I was thrilled the other day to read that my childhood hero, Ernie Banks, is among those who will be receiving the Presidential Medal of Freedom, though I'm not sure about the rules for being eligible for the honor.
But I was astonished and disappointed that in the story The Kansas City Star carried on Friday, Ernie's name was not even included. The paper, instead, published a truncated list of recipients. Good heavens, don't my former editors know that Ernie matters more than a lot of others on the list? Harrumph.
Still, news of Ernie's honor got me to thinking about heroes and heroines, if the feminine form of the word still is in use these days.
As a boy growing up northwest of Chicago, I became a fan of the Cubs, and although outfielder Hank Sauer was my first hero, he soon retired or left the team and my allegiance quickly went to the phenomenal young shortstop, Ernie Banks.
Ernie came to the Major Leagues in September 1953 and played 10 games, hitting .314. I still have his rookie Topps baseball card from 1954 (shown here, though I found this image on the Internet and it's not a copy of my card, which is in a safe deposit box with my other cards). He played 19 seasons and is in the Hall of Fame.

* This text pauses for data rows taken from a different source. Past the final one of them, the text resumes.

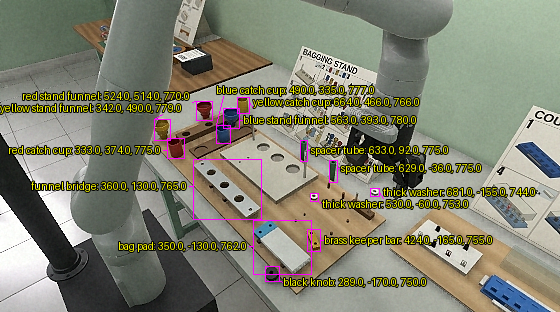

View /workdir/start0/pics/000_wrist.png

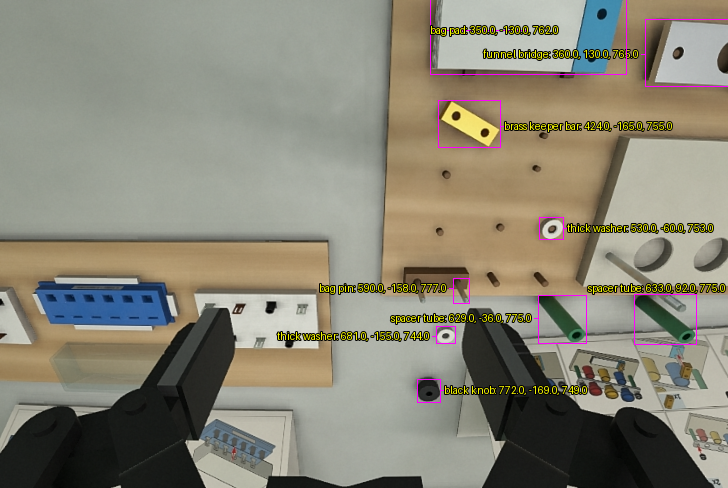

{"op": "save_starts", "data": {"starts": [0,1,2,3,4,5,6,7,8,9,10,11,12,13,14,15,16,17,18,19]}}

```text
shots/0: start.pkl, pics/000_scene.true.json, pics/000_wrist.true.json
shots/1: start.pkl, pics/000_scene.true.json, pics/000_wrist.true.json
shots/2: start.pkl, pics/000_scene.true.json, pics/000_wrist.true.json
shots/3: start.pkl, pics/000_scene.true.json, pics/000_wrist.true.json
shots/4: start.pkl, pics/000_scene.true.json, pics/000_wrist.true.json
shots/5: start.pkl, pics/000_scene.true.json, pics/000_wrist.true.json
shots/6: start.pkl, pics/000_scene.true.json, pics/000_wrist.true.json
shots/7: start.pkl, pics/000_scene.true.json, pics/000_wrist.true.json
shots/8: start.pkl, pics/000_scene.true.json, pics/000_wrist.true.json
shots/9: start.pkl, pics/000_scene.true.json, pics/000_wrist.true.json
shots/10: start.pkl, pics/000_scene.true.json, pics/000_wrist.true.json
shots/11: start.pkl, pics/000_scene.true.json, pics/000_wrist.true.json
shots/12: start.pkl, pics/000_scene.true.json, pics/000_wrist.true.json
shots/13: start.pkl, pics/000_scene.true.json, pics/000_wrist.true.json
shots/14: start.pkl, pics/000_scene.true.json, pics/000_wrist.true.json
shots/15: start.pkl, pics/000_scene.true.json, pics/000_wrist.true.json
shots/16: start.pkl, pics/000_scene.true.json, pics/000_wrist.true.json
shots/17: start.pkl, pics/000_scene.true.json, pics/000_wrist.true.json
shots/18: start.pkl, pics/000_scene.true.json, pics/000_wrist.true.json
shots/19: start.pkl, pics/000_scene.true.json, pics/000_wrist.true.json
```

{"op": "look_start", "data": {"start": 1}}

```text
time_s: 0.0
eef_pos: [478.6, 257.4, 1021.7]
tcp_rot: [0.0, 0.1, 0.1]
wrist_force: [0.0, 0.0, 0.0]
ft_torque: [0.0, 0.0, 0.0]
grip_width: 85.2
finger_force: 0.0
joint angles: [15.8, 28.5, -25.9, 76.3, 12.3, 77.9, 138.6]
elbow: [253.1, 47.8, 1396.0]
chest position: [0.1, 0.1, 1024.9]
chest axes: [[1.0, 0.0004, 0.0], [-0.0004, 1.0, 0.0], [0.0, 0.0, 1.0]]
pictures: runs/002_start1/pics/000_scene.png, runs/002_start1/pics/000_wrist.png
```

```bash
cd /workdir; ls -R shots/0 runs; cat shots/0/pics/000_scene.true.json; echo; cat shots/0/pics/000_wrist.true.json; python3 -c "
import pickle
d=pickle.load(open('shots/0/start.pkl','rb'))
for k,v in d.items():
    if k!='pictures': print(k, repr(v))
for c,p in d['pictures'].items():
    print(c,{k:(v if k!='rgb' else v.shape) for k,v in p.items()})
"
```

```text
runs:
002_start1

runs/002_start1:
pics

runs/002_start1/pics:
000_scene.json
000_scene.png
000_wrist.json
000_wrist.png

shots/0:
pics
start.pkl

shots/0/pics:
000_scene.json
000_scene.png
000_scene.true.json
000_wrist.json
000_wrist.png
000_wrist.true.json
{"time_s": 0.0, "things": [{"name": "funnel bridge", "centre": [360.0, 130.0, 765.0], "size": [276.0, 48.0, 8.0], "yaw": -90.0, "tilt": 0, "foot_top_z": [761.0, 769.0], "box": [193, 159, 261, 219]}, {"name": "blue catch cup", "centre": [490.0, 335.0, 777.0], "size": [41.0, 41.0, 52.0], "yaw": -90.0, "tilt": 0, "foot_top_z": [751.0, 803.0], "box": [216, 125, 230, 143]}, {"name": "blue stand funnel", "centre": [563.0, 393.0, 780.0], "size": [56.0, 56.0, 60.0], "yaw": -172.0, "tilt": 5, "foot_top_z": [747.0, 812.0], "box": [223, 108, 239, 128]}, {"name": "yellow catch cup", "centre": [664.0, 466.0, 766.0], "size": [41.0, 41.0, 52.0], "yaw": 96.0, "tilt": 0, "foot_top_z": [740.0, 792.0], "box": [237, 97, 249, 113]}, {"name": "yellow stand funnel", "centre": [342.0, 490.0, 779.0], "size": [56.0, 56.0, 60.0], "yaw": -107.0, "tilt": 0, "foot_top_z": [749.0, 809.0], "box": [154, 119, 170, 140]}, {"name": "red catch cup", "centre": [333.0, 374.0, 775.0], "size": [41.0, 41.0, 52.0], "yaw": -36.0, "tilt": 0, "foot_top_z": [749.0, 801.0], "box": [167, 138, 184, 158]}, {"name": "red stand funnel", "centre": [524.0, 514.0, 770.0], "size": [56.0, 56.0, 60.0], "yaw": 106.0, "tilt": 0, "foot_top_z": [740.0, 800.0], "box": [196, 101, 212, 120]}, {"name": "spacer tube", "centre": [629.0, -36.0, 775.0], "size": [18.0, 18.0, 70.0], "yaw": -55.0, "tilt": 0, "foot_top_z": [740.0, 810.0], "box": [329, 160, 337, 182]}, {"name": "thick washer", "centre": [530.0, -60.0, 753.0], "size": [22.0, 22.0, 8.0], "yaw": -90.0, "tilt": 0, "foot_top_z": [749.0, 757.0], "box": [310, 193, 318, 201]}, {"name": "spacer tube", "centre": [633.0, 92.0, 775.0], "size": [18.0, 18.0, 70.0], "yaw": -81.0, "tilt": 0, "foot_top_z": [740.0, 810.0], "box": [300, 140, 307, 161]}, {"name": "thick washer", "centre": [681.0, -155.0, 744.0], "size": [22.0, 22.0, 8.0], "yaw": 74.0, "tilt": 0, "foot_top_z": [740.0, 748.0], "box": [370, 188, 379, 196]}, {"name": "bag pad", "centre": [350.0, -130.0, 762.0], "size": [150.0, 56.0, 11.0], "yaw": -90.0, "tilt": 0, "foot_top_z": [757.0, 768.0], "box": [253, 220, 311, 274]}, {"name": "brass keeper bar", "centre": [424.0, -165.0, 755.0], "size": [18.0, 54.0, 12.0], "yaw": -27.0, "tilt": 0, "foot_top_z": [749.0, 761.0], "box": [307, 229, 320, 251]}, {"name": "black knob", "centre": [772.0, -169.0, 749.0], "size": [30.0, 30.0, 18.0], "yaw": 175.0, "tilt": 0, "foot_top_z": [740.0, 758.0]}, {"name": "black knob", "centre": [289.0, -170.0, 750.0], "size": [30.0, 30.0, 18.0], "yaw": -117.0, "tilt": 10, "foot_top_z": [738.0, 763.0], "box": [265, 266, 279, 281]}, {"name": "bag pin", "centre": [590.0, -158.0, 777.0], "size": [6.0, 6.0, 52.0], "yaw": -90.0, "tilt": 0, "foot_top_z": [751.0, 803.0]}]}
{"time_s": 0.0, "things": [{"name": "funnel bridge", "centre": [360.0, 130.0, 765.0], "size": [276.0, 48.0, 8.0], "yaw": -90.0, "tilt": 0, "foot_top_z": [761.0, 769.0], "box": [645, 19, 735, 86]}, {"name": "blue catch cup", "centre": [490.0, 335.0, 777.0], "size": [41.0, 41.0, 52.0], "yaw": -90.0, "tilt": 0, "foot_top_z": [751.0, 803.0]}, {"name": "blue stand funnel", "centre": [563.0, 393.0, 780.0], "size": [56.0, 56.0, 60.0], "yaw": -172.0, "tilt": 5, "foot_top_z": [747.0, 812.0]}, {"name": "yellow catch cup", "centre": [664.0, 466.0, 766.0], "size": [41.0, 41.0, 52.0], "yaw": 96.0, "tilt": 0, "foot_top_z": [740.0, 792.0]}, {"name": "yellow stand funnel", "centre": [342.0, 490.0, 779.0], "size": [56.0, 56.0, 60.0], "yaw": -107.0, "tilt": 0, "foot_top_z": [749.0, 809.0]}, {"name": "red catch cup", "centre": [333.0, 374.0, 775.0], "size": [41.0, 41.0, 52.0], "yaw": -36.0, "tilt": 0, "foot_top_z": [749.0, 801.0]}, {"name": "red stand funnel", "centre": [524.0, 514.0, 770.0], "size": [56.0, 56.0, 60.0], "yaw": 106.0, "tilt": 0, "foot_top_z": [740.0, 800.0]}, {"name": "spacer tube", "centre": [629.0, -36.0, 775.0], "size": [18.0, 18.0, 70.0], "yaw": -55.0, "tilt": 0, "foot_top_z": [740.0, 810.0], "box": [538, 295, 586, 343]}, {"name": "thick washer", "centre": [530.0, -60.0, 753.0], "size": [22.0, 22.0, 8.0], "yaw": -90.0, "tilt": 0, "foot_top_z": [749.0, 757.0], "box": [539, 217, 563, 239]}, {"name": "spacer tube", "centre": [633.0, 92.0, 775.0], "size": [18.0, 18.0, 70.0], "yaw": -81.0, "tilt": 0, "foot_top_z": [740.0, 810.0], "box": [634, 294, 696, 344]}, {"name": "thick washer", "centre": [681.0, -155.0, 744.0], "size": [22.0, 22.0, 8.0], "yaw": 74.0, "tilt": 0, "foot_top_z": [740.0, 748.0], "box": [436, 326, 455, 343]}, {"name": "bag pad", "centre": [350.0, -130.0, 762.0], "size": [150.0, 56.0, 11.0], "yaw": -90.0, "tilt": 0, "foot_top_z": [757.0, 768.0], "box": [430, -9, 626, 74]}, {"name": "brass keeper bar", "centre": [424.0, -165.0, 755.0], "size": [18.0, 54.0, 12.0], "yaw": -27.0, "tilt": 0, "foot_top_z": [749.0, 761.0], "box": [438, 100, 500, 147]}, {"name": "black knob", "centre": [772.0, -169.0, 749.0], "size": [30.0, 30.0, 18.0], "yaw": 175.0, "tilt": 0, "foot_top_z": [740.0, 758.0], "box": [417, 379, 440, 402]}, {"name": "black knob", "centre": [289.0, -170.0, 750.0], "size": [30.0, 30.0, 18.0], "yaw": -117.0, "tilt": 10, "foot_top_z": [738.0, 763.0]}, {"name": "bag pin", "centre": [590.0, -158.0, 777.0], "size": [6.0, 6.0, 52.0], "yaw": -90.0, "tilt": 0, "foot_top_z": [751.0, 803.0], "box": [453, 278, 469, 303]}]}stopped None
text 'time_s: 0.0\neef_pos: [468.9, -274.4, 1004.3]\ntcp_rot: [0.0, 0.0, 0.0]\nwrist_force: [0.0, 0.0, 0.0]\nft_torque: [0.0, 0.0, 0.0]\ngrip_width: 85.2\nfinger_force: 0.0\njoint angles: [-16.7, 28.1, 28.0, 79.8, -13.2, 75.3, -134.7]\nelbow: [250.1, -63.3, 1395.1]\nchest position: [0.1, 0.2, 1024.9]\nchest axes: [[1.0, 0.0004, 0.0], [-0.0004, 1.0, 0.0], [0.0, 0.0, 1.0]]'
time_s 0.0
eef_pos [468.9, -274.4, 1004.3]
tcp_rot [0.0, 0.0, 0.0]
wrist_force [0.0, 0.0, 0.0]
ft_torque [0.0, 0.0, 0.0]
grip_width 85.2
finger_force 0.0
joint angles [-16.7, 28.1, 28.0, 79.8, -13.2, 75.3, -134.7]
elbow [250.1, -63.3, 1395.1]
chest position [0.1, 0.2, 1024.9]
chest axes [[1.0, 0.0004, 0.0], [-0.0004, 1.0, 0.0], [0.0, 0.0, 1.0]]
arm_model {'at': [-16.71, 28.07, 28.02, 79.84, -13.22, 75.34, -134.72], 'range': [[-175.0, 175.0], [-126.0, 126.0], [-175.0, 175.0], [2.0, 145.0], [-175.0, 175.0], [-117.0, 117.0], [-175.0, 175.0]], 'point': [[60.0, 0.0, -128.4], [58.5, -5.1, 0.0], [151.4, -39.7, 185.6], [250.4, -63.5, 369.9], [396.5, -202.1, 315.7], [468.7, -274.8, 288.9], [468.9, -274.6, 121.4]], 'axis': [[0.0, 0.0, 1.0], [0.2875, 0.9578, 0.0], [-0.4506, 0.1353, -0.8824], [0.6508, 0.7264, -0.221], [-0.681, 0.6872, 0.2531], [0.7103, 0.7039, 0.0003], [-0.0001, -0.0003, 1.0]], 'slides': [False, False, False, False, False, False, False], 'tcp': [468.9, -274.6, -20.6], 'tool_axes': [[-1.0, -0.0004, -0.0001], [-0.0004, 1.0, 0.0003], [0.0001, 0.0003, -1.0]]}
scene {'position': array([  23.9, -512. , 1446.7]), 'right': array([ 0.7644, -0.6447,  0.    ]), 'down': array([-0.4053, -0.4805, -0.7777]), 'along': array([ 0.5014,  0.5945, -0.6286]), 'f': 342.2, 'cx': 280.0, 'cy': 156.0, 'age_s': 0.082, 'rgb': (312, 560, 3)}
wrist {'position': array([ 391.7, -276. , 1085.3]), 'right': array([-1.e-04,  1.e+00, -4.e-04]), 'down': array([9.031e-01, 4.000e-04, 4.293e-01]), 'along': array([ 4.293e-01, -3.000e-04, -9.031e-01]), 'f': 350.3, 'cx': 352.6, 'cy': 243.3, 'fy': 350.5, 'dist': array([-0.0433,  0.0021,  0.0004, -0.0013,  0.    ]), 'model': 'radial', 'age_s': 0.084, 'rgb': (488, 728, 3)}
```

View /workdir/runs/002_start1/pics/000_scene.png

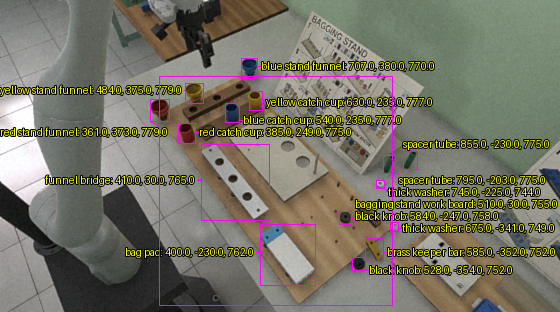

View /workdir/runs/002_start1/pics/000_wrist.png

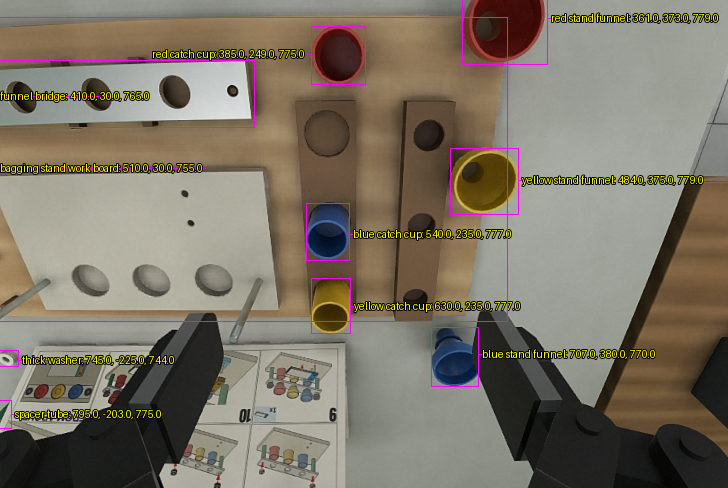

But none of that, in the end, was why I have been so attached to Banks over the years. Rather, it was because of the content of his character. For instance, when Ernie was hitting his stride with the Cubs, he came to my hometown once or twice to help raise funds for the Woodstock (Illinois) Children's Home, where orphans lived, some of whom were my classmates.
Ernie did stuff like that a lot. He didn't have to, but he knew that giving back to the people who watched him play baseball was an important duty.
And Ernie demonstrated daily a winsome personality, one that taught lots of people how to go through life with charm and equanimity, with humility and humor. He wasn't stuck on himself. He wasn't, shall we say, an Alex Rodriguez. Ernie lived out the kind of values that I was being taught in Presbyterian Sunday school.
I hope my grandchildren have role models like Ernie to emulate. Oh, wait. I guess it's part of my job as grandfather to be one of them.
(By the way, Ernie was on CNN's "State of the Union" show yesterday, as was documentary maker Ken Burns, talking about the future of baseball. For that, click here.)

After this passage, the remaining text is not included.